Background: End stage renal disease (ESRD) cause the high morbidity, mortality, and cost in health
care system. The prevention of chronic kidney disease/ESRD is the early recognition and
appropriate treatment of the etiology disease. Glomerulonephritis (GN) is the third most common
cause of ESRD in Thailand comparable to the Western country. The development of qualified
registry and GN network may improve the health care service and accurate epidemiological data
that support the further studies in both clinical and translational research.
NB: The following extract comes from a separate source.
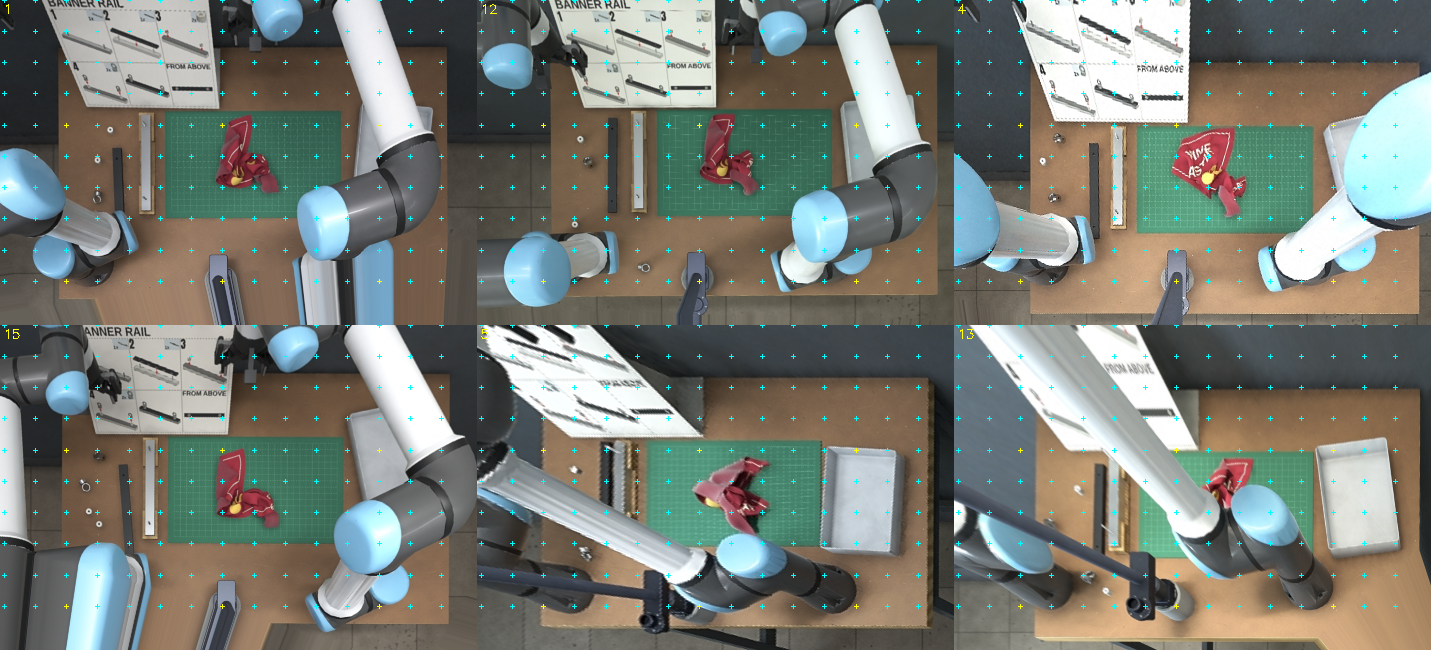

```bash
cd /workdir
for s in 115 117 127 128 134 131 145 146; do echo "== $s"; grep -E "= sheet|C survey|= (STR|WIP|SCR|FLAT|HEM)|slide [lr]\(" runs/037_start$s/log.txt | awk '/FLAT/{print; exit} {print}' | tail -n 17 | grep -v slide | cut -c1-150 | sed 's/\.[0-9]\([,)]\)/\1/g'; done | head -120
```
Objective: To develop web-based On-line Thai Glomerular Disease Registry for studying the
epidemiology and clinical outcomes of glomerular diseases in Thailand. To develop Thai
Glomerular Disease Collaborative Network (TGDCN) through the country for creating the GN
database and supporting together in taking care of the patients. To perform the clinical
recommendation in GN management.
Methods: TGDCN originally consists of 9 tertiary care centers. We developed the Web-based
Online registry to collect the data from all native kidney biopsy-proven GN patients with aged >
18 years after approval by the ethical committee of each site. We recorded the demographic data
including gender, age, education, native habitat and the laboratory tests including serum
creatinine, albumin, cholesterol, urinalysis, proteinuria, serology tests and the pathological
findings. The clinical outcomes including remission, flare, doubling of serum creatinine, renal
survival, and patient survival were investigated.
Results: We recruited 666 patients performed kidney biopsy during Jul 1, 2014 to Jun 30, 2015.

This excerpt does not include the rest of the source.